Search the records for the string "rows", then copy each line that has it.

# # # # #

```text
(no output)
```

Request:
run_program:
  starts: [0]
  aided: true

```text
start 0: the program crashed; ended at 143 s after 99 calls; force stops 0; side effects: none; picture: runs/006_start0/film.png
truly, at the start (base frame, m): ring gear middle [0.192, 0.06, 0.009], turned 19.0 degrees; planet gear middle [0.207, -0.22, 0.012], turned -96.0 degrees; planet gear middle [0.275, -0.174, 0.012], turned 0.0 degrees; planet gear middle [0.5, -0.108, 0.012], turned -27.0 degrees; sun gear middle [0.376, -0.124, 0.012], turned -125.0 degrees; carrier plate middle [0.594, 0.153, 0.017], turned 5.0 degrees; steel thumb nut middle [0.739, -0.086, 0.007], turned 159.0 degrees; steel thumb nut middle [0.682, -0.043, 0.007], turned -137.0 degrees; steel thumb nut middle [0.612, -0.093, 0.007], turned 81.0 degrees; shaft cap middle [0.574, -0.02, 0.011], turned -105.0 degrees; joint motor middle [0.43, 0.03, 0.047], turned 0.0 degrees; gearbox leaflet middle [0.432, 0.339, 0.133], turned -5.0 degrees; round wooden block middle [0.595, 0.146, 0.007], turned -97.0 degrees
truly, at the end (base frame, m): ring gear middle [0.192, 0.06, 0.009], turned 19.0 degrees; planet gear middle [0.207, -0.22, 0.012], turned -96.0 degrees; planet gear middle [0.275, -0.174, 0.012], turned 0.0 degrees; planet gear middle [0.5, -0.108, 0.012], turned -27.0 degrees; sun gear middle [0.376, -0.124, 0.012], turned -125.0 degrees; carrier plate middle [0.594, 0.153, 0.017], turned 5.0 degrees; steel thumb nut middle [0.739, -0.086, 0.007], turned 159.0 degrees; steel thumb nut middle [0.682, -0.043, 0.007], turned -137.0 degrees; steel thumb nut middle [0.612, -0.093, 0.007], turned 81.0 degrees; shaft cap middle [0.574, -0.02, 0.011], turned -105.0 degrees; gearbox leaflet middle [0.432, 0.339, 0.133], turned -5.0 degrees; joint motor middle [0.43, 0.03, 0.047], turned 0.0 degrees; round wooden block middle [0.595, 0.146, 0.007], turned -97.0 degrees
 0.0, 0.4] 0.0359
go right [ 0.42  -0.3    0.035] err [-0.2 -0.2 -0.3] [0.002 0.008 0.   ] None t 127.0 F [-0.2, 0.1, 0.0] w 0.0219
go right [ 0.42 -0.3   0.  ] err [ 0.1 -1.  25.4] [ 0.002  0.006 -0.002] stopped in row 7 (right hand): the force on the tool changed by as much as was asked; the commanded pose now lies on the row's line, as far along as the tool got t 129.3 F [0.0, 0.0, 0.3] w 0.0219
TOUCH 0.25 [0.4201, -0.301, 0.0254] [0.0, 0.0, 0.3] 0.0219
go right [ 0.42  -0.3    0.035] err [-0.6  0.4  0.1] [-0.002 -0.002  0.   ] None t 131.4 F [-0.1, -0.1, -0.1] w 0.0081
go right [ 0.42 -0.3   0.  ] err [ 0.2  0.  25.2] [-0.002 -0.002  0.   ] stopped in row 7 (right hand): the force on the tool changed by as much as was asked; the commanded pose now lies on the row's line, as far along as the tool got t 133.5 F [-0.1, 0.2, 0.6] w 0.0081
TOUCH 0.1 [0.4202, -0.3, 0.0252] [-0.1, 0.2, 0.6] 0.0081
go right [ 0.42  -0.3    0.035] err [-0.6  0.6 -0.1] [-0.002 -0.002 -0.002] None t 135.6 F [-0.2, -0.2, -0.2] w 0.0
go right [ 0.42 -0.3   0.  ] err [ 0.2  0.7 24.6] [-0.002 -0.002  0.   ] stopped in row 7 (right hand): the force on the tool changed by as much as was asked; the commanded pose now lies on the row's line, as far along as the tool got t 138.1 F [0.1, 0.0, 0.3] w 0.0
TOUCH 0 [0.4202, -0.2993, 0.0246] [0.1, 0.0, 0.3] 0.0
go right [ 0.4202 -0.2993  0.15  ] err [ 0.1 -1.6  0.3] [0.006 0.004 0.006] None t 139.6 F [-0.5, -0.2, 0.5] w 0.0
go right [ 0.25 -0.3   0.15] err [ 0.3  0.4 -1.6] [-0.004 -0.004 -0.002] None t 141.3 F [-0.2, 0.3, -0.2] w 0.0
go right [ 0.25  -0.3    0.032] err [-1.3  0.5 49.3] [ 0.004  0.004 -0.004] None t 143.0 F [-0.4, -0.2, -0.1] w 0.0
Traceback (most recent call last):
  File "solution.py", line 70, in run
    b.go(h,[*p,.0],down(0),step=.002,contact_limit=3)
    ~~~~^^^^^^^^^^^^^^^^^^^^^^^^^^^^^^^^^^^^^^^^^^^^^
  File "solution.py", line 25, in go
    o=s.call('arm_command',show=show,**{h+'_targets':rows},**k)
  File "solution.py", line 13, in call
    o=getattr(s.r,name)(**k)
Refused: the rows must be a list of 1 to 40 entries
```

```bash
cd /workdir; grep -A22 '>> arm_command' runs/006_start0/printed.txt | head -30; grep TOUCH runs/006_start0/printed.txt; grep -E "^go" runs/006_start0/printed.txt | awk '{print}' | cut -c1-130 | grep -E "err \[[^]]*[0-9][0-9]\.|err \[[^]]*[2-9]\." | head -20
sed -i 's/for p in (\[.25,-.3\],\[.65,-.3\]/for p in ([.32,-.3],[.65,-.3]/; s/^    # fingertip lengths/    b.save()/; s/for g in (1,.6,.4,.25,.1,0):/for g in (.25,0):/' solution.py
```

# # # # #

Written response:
    o=s.call('arm_command',show=show,**{h+'_targets':rows},**k)
Refused: the rows must be a list of 1 to 40 entries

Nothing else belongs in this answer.